To many chefs there’s a force more powerful than love of food—it’s offering hospitality and taking care of people. That care increasingly expands beyond the four walls of restaurants and into the wider community.
At a panel during the recent LA Chef Conference, several of the city’s major hospitality experts and philanthropists gathered to discuss how industry leaders can make a lasting positive impact in their communities.
Their perspective on the intersection of the hospitality industry and community service provides plenty of inspiration for restaurant owners who feel called to be part of that positive change and give back in their own corner of the world.
Tequio, defined
Othón Nolasco calls the impulse to take care of those around him “tequio.” It’s a Spanish word that refers to the work a person owes to their community for the good of the entire group. Nolasco, a veteran bartender, is now the director of the Los Angeles-based mutual aid nonprofit No Us Without You.
During the pandemic, he launched the nonprofit to help provide food security for the undocumented workers who power Los Angeles’s hospitality industry. He explains that the idea of tequio is at the heart of everything he does.
Nolasco describes the concept of tequio as “doing things for the community without the expectation of more.” It’s about letting go of any notion of getting paid back or reciprocity. He says it’s a value rooted in Mexican culture. This form of altruism is practiced throughout Mexico and South America in myriad different ways, but as a concept it provides food for thought for restaurateurs.
It was tequio that inspired Nolasco and his partner Damian Diaz to start his organization at the beginning of the pandemic, apply for nonprofit status, and go on to feed almost 1,600 families throughout the Los Angeles Arts district last fall. It’s a powerful force for good.
A virtue by any name
The drive toward making things better for others isn’t unique to Mexican culture. It’s a concept that many restaurants have embraced over the years, and it goes by just as many names.
Charles Voudouris, executive sous chef at Bourbon Steak in Los Angeles, says it’s known as philoxenia in Greek. Philoxenia translates to “friend to a stranger” in English.
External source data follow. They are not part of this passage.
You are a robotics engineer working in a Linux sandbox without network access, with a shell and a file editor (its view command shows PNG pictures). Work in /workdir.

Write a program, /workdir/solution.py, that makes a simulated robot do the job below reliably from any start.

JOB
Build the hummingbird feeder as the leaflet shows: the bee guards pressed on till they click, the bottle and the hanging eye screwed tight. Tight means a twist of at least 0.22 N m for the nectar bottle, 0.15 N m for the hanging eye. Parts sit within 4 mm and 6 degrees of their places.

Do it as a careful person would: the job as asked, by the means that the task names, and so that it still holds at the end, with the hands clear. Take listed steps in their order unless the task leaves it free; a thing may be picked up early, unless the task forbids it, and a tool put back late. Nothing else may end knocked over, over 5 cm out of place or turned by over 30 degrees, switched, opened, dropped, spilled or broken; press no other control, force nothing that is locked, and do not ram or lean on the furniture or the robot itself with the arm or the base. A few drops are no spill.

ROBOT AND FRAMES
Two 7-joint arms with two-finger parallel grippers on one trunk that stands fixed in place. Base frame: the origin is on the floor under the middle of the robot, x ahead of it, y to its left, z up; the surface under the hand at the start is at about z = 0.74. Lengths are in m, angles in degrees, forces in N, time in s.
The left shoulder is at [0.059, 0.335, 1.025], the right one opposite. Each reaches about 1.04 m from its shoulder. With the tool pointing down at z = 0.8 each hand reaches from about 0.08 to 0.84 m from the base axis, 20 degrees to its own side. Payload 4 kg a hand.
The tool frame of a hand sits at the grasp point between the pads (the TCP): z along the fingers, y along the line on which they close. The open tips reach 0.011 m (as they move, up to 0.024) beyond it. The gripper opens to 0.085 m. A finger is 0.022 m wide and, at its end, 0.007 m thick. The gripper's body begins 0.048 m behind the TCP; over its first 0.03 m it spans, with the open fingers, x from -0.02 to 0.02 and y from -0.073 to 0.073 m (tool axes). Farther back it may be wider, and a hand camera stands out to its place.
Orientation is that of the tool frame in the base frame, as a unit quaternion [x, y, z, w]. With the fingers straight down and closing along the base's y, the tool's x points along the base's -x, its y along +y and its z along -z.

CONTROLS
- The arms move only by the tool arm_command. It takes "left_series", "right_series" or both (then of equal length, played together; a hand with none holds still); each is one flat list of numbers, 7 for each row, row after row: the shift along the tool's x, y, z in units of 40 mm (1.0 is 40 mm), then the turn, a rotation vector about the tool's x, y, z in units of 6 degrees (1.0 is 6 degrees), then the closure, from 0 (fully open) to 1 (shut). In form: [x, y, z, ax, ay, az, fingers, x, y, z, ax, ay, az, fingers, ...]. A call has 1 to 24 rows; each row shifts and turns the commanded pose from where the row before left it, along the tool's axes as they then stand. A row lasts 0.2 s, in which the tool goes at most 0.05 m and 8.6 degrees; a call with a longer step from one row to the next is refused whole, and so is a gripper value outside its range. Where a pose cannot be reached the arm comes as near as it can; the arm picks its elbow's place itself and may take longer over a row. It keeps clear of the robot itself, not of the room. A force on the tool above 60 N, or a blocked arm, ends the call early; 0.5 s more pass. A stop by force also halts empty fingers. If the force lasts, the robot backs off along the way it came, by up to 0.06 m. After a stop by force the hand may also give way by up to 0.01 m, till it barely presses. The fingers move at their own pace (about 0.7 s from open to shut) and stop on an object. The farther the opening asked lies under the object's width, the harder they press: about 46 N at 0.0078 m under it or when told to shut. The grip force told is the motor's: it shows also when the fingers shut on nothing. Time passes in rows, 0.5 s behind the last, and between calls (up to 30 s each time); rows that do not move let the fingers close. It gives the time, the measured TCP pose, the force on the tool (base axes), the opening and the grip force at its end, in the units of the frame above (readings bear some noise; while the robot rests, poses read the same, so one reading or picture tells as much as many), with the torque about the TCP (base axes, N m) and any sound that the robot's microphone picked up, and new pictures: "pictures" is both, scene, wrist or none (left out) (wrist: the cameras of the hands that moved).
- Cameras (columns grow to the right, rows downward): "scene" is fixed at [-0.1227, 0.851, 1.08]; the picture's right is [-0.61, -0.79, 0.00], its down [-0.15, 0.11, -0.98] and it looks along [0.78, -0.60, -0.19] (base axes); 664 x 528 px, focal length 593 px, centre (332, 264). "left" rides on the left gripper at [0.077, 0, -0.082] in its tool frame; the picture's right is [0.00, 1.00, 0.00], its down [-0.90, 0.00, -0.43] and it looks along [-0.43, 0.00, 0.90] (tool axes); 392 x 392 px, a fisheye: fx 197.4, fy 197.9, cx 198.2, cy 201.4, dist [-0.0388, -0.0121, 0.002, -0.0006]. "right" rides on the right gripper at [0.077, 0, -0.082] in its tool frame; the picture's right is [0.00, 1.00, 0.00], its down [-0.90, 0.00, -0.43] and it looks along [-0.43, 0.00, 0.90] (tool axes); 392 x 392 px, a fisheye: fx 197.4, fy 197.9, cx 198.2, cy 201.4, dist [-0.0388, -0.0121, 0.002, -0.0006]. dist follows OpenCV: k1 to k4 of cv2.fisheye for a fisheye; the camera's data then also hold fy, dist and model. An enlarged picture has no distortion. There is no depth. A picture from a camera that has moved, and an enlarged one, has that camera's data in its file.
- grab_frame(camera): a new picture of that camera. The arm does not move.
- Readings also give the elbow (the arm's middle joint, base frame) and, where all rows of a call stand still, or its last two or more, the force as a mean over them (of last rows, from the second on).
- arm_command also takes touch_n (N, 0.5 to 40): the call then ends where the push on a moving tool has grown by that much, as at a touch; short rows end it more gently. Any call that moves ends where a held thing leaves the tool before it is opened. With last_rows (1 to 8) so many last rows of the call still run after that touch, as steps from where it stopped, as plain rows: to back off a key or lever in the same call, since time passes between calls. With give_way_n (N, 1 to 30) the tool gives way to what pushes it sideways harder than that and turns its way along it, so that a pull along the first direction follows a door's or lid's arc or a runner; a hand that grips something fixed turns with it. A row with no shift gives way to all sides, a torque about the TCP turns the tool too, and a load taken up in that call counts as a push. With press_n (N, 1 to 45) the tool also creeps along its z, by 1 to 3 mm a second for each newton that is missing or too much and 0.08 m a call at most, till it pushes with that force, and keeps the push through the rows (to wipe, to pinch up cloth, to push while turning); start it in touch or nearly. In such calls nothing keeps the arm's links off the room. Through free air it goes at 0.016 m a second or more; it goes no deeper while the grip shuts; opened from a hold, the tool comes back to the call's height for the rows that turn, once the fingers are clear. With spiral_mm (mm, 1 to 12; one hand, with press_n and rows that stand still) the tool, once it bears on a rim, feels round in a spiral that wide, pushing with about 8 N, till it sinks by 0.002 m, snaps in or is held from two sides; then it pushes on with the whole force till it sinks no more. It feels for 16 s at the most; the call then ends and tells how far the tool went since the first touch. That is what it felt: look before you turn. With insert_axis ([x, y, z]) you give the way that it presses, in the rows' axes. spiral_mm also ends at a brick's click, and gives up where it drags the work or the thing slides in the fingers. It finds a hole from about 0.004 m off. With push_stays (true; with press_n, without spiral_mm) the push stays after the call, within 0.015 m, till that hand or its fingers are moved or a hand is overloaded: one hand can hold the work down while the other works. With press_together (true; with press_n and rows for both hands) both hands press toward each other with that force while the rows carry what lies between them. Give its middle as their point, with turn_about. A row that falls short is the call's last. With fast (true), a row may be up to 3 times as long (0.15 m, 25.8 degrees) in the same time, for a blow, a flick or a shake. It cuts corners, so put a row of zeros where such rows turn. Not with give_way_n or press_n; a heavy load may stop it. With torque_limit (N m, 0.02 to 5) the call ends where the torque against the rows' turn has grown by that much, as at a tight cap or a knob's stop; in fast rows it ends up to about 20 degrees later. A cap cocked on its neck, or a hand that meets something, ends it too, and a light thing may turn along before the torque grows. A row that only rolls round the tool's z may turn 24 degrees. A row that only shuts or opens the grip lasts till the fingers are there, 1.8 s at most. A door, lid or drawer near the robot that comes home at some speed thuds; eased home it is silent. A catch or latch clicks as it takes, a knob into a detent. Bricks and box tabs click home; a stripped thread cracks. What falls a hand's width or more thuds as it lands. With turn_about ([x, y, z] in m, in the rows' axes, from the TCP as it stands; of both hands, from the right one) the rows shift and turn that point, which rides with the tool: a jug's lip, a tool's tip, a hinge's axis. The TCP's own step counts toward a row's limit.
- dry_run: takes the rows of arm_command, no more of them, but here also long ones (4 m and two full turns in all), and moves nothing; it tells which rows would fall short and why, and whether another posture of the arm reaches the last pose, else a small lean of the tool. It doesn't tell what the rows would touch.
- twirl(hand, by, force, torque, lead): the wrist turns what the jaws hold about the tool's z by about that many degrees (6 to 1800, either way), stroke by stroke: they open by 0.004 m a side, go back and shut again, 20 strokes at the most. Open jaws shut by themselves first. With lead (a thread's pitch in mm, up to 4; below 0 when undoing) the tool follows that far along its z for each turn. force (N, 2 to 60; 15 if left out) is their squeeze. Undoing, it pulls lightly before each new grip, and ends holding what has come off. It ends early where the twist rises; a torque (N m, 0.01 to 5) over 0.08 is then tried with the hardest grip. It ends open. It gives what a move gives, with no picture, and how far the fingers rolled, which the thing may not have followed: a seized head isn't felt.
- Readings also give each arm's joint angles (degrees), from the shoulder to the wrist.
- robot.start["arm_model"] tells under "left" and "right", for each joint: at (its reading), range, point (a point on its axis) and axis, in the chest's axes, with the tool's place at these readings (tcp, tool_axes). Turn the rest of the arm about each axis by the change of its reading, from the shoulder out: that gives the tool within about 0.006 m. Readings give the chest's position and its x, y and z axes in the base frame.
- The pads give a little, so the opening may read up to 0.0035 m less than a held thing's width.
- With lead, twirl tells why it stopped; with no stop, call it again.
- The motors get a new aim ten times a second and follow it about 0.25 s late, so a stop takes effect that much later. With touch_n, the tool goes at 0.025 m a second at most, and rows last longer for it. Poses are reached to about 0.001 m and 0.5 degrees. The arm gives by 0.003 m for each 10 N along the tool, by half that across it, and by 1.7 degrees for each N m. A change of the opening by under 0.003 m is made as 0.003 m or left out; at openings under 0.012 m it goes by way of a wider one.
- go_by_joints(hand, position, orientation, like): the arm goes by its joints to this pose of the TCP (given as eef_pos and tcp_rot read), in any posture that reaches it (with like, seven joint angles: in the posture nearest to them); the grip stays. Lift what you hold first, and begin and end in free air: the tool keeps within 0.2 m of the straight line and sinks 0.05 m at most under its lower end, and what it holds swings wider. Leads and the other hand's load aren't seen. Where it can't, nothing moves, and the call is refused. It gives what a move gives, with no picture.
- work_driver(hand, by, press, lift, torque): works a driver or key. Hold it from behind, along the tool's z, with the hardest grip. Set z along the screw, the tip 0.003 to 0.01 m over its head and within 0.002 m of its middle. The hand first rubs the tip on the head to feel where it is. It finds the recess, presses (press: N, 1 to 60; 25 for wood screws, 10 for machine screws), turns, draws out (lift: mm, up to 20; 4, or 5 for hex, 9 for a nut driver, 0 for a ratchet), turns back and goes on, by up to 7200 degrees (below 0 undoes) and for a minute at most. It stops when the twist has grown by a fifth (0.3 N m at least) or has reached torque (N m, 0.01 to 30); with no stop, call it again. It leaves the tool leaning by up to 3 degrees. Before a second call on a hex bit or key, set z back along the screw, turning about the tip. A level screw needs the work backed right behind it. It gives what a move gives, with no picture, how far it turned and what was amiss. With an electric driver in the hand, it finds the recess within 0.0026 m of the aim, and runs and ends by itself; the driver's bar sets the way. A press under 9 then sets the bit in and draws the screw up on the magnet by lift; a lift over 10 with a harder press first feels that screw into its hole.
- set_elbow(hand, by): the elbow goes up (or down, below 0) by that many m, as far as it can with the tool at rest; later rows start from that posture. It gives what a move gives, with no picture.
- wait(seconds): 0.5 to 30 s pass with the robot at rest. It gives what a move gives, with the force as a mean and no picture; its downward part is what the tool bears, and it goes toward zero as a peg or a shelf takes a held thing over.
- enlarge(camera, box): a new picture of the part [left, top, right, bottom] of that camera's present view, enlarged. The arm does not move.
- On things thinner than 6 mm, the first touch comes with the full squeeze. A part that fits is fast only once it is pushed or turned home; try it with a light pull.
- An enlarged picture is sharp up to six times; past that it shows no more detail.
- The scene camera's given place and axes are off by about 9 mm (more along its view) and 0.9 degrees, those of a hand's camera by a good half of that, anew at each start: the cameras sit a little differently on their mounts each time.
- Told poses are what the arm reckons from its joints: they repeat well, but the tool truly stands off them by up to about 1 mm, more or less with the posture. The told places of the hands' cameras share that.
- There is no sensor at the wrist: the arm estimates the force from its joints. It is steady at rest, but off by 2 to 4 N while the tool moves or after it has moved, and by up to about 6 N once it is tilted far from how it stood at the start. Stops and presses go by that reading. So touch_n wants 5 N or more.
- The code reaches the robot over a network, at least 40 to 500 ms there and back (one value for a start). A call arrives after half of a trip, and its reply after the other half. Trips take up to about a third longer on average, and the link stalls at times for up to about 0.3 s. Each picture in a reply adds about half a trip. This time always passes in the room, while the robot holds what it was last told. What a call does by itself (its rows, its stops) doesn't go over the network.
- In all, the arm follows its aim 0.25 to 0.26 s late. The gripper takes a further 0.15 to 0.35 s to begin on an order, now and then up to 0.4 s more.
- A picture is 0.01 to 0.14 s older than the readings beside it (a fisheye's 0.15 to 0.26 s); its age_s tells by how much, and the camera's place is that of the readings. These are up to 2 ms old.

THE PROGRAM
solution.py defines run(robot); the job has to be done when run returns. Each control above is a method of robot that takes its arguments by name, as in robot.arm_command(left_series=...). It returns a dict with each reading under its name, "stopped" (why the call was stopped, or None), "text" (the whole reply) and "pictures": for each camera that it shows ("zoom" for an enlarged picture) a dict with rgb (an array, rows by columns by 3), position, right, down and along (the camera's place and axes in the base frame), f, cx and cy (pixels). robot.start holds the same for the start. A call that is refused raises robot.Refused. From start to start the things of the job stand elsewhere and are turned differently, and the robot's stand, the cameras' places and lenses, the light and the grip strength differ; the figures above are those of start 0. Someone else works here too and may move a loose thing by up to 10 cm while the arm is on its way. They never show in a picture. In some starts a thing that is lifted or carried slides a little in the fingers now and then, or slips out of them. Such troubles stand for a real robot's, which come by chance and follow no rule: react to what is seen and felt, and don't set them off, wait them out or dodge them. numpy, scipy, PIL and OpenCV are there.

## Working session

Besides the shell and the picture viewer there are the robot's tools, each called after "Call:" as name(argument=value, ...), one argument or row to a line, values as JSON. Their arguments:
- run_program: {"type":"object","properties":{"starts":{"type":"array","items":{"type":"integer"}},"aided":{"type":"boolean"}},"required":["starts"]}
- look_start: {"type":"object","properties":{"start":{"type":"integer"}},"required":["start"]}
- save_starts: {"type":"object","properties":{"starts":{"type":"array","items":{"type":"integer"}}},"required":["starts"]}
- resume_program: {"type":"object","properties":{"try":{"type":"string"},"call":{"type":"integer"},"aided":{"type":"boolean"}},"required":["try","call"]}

“It’s an innate desire to take care of each other. It’s what we try to embody when we feed each other,” says Voudouris. Philoxenia is behind his humanitarian work through the Engage Humanity LA, an organization committed to serving unhoused people in Los Angeles, providing food and other resources to this marginalized community.
Kim Prince, chef-owner of Hotville Chicken in Los Angeles and co-founder of Regarding HER, hails from the American South, well known for its own trademark brand of hospitality.
“We call it ‘pass the plate,’ in the South,” she says. Her organization has awarded $200,000 to women-owned and led restaurants throughout Los Angeles and led professional training for those looking for jobs in the restaurant industry.
All these hospitality pros see community service as a core part of what it means to be a restaurant today. People eating in restaurants see it this way, too. A recent OpenTable survey showed that many diners believe restaurants should be more than a place to eat: 42% said a restaurant should give back to its community.
Thanks in part to the tumultuous events of recent years, the line between what happens inside a restaurant’s four walls and outside has blurred.
Start small, then grow
Running a restaurant is more than a full-time job even before you add a community service mission to the picture. But many of those who have done it report that helping others recharges their batteries and gives them more stamina for both work and community service. The expert panel agrees it takes collaboration and solid partnerships to prevent the weight of too much responsibility falling on any one person.
“Maintain positivity no matter how bleak things may seem,” advises Voudouris. He says he tries to remember these wise words attributed to Mother Teresa: Never worry about numbers. Help one person at a time and always start with the person nearest you.
“Start there, and then you can scale and grow,” he says.